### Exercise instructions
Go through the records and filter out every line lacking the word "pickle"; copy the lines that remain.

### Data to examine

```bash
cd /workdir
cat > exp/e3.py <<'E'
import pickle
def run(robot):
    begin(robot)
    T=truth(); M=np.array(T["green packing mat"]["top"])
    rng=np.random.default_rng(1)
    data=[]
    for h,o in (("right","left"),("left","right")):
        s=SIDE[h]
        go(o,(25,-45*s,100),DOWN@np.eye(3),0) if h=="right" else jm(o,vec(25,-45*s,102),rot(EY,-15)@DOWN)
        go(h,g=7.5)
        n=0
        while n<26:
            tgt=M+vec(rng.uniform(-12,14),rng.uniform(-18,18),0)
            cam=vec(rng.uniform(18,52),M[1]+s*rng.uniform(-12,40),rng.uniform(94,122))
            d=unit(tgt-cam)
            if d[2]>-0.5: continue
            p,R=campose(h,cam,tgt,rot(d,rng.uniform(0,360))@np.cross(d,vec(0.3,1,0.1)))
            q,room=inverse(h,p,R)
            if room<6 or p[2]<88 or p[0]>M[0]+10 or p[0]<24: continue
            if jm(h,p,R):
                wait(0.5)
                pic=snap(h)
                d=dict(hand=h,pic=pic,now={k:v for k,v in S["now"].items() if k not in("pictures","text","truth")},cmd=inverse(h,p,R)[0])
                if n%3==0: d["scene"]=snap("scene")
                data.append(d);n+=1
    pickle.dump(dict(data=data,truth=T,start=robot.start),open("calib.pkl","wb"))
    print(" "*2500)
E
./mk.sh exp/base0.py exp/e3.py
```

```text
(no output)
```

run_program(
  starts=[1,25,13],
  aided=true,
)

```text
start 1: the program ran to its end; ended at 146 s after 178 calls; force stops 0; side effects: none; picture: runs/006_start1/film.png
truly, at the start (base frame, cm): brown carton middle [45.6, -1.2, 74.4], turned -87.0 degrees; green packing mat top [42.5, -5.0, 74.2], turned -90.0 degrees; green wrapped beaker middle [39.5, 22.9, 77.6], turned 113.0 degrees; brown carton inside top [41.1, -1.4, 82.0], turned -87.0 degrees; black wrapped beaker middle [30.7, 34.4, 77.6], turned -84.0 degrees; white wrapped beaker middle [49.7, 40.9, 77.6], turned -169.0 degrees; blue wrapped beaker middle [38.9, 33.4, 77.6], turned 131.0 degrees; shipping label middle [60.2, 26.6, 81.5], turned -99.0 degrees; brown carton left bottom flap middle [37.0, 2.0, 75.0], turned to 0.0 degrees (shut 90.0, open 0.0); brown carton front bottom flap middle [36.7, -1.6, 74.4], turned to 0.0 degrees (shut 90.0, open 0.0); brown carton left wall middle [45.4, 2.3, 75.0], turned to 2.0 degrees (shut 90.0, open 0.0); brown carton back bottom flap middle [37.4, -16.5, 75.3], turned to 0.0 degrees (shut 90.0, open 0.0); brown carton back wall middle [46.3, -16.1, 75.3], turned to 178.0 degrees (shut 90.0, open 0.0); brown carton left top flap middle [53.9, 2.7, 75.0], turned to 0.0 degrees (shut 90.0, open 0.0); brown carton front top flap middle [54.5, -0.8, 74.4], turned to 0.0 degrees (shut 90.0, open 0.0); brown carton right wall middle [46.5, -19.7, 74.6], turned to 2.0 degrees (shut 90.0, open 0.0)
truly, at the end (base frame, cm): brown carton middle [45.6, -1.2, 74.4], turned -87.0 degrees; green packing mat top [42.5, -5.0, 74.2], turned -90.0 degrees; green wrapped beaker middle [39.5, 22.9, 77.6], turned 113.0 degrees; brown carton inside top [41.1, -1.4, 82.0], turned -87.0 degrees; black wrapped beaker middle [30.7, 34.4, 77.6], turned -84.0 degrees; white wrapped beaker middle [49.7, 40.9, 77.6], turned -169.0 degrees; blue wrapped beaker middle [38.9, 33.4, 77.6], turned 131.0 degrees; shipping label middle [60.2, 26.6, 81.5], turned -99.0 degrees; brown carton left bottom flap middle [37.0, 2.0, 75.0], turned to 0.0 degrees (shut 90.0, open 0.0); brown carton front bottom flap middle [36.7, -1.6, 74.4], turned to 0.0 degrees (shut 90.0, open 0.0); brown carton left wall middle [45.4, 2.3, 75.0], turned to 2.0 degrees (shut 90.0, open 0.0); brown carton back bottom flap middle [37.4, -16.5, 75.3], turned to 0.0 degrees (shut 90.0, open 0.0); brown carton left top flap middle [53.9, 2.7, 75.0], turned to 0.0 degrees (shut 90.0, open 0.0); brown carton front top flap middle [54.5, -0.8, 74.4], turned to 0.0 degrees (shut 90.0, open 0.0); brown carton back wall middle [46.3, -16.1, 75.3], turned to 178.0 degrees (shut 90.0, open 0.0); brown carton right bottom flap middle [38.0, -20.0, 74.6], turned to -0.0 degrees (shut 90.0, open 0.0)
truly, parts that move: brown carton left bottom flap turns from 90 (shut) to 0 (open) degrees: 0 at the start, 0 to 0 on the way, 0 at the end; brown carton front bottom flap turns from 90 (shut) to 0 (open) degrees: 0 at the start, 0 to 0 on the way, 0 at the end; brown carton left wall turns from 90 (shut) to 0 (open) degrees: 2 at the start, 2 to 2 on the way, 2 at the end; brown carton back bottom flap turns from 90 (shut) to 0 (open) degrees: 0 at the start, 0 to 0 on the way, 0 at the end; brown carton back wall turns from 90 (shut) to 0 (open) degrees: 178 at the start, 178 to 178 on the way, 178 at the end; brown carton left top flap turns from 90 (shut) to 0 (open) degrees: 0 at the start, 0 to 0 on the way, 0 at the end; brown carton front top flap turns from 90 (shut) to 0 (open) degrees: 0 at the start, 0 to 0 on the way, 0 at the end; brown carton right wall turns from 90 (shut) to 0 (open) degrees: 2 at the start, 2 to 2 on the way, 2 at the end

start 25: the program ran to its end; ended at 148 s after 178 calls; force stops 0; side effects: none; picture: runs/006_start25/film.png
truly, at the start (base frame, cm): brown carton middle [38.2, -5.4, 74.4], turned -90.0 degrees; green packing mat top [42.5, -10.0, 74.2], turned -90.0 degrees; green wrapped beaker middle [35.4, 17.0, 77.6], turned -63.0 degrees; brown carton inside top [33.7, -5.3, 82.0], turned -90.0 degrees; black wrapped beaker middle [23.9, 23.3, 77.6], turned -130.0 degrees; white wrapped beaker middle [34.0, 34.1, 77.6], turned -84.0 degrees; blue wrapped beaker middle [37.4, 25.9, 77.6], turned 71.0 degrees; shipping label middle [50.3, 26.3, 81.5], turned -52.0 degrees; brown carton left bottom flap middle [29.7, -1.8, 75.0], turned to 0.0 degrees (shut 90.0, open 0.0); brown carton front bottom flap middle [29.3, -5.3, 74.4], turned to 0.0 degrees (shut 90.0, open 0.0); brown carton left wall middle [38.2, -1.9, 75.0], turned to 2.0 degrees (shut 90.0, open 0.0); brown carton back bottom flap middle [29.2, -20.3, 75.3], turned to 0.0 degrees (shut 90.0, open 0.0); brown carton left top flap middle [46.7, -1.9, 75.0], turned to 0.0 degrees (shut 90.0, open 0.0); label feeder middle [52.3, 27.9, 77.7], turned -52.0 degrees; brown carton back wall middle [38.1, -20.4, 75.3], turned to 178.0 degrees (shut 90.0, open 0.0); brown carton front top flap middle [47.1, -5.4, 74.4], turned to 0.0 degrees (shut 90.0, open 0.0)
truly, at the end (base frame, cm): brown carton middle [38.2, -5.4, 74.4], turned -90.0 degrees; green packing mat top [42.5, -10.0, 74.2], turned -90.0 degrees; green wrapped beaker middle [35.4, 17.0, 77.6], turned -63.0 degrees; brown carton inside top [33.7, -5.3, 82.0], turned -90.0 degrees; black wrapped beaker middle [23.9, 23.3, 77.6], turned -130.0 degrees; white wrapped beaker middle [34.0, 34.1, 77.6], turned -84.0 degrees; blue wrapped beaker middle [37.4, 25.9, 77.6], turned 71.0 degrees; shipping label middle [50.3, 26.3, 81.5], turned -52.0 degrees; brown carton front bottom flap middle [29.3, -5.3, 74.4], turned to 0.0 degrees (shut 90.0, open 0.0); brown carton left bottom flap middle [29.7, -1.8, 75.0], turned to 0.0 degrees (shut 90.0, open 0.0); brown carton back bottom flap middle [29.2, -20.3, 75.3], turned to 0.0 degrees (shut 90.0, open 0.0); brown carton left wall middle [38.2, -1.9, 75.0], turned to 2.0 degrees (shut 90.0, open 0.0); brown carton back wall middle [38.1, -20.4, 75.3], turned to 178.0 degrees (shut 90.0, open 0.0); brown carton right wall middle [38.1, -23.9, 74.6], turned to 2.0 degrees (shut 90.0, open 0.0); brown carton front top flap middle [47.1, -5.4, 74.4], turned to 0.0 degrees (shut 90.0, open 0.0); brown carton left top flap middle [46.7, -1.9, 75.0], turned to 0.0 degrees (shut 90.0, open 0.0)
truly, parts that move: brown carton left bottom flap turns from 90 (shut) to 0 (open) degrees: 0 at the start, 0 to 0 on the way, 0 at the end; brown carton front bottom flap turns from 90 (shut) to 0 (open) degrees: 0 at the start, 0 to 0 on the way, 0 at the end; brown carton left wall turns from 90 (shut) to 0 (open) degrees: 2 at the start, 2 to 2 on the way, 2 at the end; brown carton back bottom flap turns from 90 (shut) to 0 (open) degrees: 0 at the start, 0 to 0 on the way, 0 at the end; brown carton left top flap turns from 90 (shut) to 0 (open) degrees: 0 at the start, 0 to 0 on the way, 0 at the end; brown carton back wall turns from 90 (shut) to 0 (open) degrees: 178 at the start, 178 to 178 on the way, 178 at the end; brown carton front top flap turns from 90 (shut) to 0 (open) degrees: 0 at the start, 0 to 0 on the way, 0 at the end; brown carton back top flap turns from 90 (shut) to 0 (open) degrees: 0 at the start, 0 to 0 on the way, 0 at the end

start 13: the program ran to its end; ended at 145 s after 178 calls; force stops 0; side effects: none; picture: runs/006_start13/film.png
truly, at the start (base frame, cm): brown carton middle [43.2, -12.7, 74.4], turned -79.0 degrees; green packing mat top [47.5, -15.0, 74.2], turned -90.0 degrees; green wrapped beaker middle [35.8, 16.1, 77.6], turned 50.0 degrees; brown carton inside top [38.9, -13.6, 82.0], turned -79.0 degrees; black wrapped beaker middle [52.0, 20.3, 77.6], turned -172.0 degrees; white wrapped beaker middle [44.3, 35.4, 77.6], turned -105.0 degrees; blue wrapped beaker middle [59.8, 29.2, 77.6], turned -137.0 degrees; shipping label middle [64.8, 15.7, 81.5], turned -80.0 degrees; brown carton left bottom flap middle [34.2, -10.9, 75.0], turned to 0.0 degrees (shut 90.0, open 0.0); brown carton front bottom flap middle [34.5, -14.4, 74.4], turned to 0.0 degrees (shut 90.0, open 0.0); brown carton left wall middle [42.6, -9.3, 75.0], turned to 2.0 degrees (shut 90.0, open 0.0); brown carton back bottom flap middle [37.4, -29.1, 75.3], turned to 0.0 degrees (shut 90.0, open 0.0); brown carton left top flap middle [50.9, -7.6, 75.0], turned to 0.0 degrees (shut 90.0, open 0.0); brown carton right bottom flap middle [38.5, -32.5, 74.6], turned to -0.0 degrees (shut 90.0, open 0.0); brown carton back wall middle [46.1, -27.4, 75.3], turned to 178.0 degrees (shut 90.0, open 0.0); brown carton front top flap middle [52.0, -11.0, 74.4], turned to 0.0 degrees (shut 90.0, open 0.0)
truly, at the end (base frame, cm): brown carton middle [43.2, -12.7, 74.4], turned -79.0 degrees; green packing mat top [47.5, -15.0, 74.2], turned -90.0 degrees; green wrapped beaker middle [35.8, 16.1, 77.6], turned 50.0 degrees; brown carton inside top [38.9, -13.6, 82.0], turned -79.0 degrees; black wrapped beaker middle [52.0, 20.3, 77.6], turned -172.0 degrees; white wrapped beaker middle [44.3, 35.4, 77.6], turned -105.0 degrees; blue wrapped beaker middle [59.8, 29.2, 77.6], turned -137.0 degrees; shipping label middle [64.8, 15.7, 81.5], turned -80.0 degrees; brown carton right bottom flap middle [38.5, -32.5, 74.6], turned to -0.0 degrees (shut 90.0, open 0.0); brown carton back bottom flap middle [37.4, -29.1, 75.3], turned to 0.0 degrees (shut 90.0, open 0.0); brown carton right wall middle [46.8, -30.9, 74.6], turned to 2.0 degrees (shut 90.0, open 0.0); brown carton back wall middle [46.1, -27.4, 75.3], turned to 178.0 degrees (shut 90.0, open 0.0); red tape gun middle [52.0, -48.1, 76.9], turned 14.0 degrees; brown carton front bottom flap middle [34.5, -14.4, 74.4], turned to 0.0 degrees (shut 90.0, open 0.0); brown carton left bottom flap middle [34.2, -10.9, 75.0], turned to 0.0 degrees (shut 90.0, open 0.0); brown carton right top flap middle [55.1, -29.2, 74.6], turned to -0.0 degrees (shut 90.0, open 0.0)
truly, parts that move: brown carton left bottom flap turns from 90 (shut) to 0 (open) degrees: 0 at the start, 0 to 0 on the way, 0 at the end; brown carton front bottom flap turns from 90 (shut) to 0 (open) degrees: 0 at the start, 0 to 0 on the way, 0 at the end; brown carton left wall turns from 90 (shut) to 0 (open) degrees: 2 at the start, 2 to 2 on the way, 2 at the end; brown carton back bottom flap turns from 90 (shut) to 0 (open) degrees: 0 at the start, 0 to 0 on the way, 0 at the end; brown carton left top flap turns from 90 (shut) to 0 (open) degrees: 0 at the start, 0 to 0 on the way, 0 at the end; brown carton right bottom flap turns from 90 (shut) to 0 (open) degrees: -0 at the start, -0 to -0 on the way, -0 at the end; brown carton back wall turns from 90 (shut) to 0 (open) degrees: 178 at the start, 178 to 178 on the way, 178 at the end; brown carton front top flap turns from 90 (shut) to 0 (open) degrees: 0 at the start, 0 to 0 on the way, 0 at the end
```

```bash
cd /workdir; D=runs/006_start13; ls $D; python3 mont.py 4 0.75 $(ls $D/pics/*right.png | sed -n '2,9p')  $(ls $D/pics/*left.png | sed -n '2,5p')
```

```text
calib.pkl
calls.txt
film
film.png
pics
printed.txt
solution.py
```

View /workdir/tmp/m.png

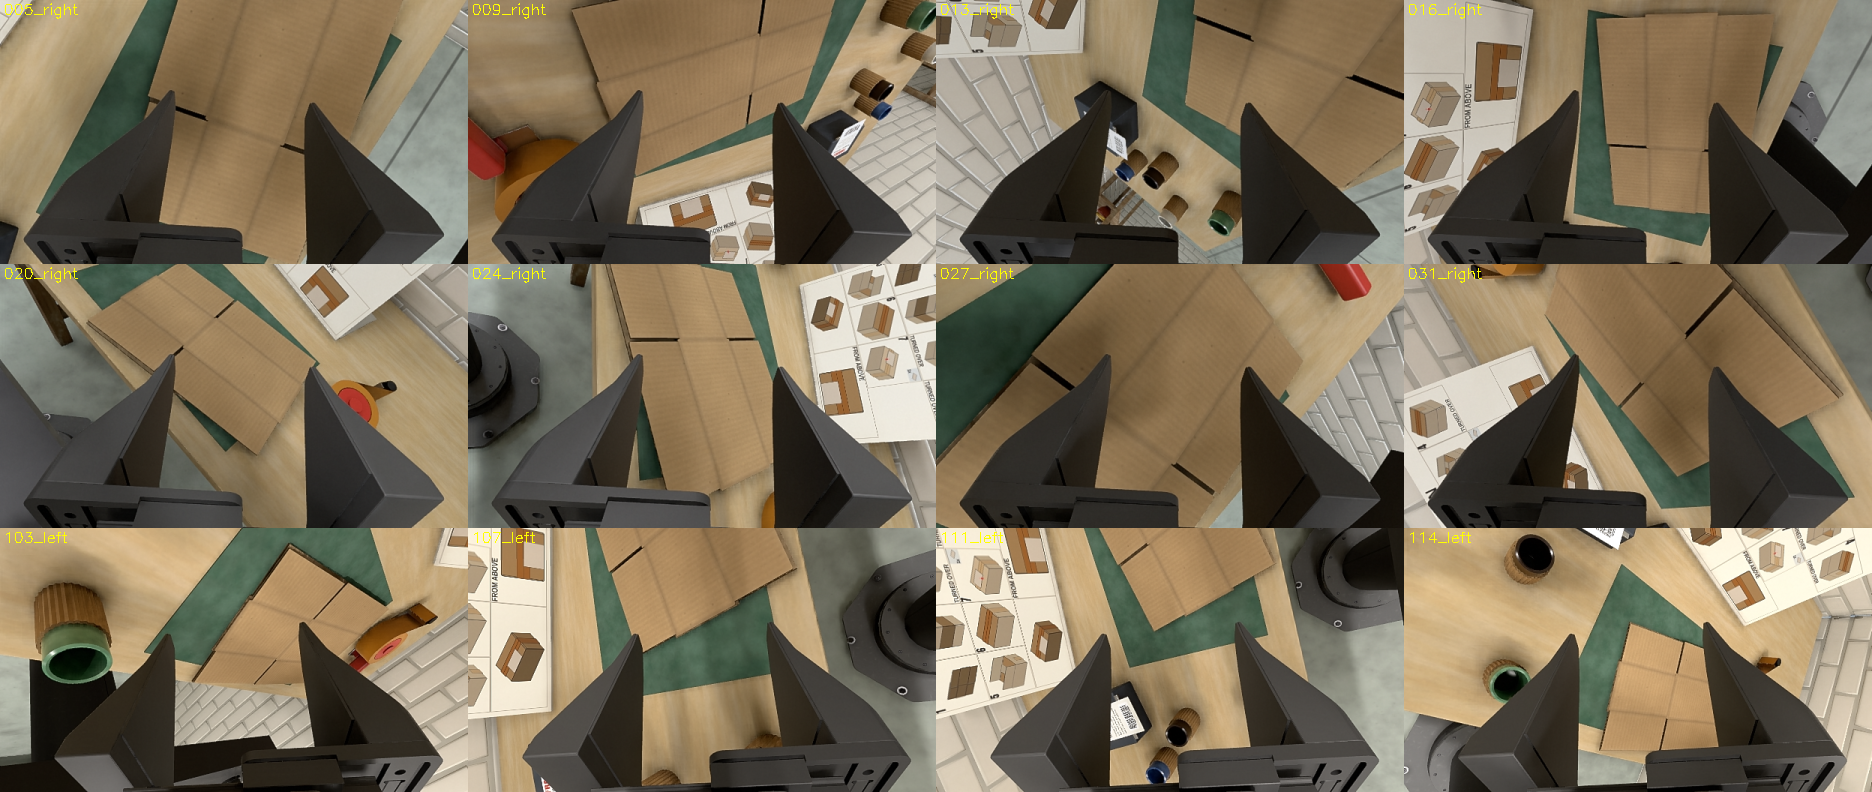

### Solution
import pickle
    pickle.dump(dict(data=data,truth=T,start=robot.start),open("calib.pkl","wb"))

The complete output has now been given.